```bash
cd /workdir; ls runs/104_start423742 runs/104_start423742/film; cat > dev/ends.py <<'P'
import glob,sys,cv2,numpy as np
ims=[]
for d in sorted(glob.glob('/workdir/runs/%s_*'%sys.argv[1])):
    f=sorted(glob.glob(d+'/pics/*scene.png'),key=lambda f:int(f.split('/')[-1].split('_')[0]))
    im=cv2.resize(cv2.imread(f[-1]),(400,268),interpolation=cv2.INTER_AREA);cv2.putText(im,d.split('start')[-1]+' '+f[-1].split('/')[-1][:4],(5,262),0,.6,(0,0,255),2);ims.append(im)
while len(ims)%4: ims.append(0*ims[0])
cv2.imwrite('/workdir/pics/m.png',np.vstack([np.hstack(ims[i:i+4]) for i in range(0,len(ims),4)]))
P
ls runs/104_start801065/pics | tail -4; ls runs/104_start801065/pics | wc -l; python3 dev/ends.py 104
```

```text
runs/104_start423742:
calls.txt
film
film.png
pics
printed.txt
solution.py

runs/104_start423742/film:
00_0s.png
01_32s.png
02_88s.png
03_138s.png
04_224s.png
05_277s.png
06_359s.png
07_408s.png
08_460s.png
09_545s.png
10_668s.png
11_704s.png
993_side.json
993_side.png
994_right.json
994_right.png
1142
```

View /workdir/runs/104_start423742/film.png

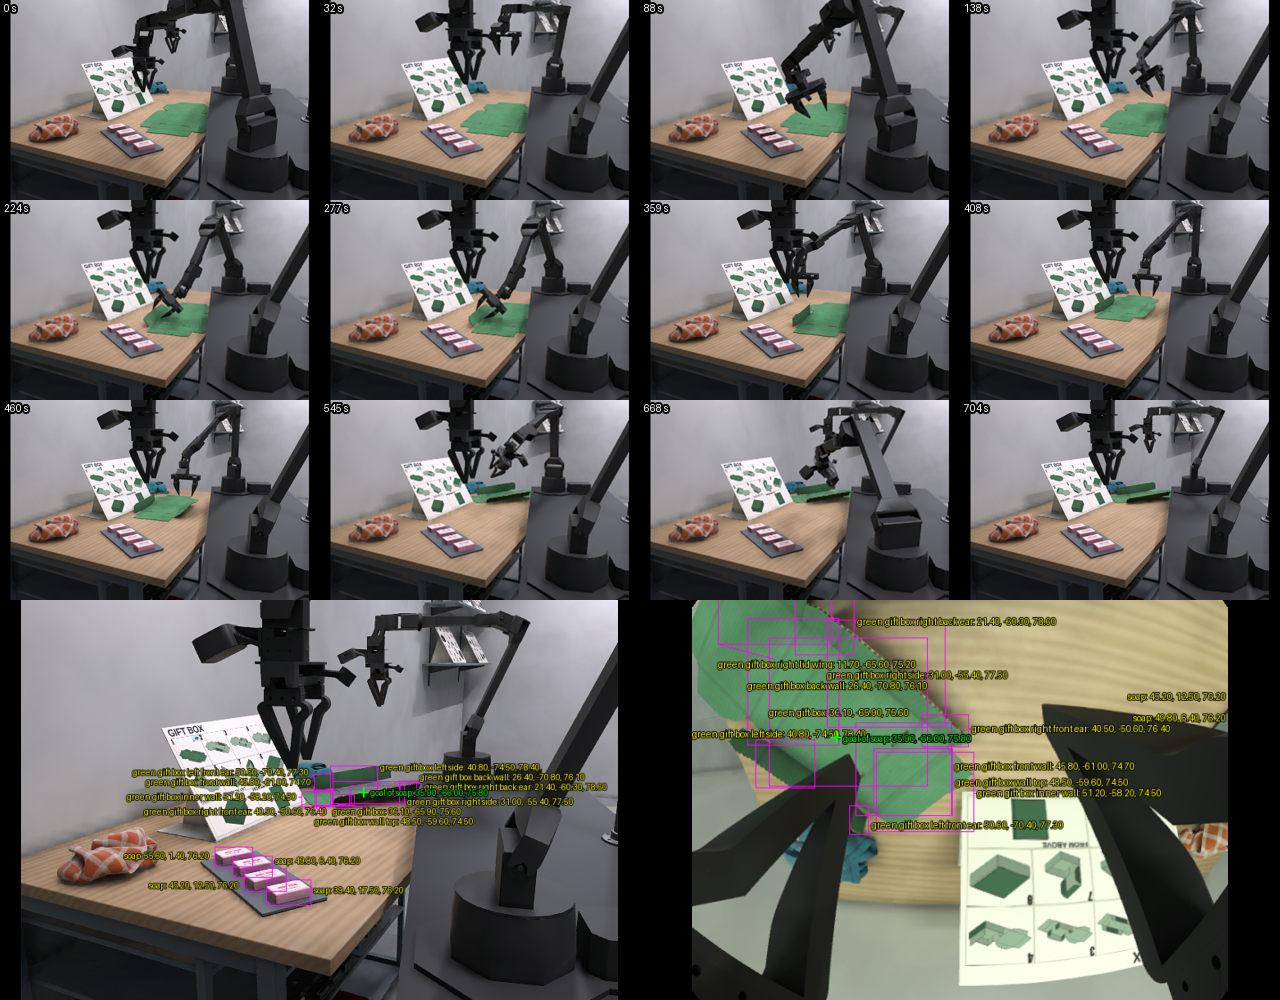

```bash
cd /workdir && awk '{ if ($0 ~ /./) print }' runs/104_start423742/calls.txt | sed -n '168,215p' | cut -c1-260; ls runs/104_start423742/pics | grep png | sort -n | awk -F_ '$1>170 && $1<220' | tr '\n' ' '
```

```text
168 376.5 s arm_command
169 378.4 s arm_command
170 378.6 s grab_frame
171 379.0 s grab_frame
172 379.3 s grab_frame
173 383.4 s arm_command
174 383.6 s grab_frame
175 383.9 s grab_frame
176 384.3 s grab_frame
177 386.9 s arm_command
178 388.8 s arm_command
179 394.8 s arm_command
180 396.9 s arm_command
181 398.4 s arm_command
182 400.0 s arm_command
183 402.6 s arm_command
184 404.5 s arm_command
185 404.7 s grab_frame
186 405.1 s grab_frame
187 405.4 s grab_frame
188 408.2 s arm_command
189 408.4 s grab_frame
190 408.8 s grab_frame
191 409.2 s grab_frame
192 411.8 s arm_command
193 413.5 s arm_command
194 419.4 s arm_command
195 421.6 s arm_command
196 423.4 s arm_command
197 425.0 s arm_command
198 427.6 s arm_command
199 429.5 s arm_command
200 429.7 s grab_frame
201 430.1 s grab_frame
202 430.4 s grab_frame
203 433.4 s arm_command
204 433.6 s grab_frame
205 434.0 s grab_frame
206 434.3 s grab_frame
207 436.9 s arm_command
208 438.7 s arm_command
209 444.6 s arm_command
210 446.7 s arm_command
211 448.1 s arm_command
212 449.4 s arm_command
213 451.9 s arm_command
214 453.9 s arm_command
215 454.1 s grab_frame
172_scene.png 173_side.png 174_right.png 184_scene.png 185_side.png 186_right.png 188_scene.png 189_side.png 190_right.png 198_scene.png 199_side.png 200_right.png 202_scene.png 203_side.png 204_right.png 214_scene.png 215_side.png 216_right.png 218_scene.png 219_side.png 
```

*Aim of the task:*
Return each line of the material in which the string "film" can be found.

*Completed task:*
cd /workdir; ls runs/104_start423742 runs/104_start423742/film; cat > dev/ends.py <<'P'
film
film.png
runs/104_start423742/film:
View /workdir/runs/104_start423742/film.png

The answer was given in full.